IF pantomime is all about larger than life traditional characters, audience participation, local references, current memes (of course 6-7 is everywhere this year), love, goodies, baddies, singing and dancing, lots of great songs and a happy ending, then Poole Lighthouse is the place to go this Christmas.
Chris Jarvis, the man behind the Poole panto and a veteran of the art, has finally grown into his petticoats in Dick Whittington, as Dame Dolly Doughnuts, the marvellously funny, skippingly agile and naughtily loveable fulcrum of the show. This year he is again joined by the stupendous Sarah-Louise Young as King Rat, belting out the rodentine promise of Entertainment surrounded by snarling ratlings, loo brushes and a yukky menu of deliciously sewery delicacies.

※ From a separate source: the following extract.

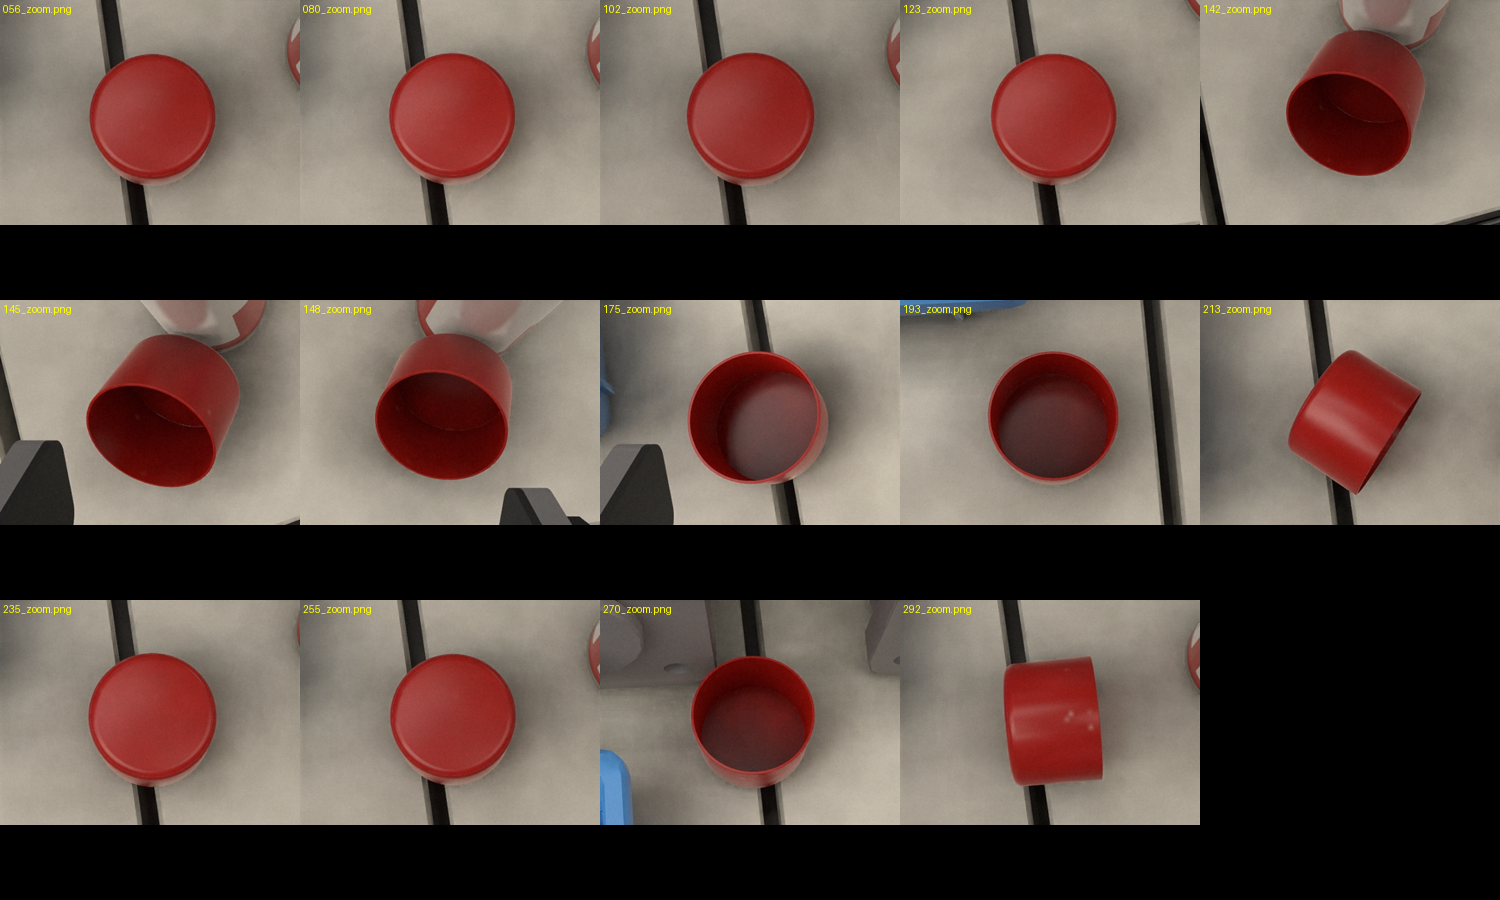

They are BIG personalities to match, but with Corben Heward-Mills as the world’s most acrobatic Tommy the Cat, Bernadette Bangura’s magical fairy Bowbelles, Isabella Kibble’s powerful Alice and Robert Rees as her father Alderman Fitzwarren, and a convincing and delightful principal boy from Kieran Morris, there are no make-weights in this terrific show.
The packed audience was responsive from the moment the curtain rose – no encouragement needed here to get them joining in with the shouting, booing, hissing, cheering, clapping and whooping. The atmosphere, even at this 11am Sunday show, was electric from the off.
The essential but well-worn routines all had a fresh element, all written in by Chris Jarvis in the months he was not giving his Dame Dolly. The sweet trolley routine was fast and furious, the run round Dorset towns and villages clever and brief enough to keep the audience interested and the 12 days of Christmas had the cast and the audience in gales of laughter.
This really is a pantomime for all ages and you can see it at various times on various dates until 4th January.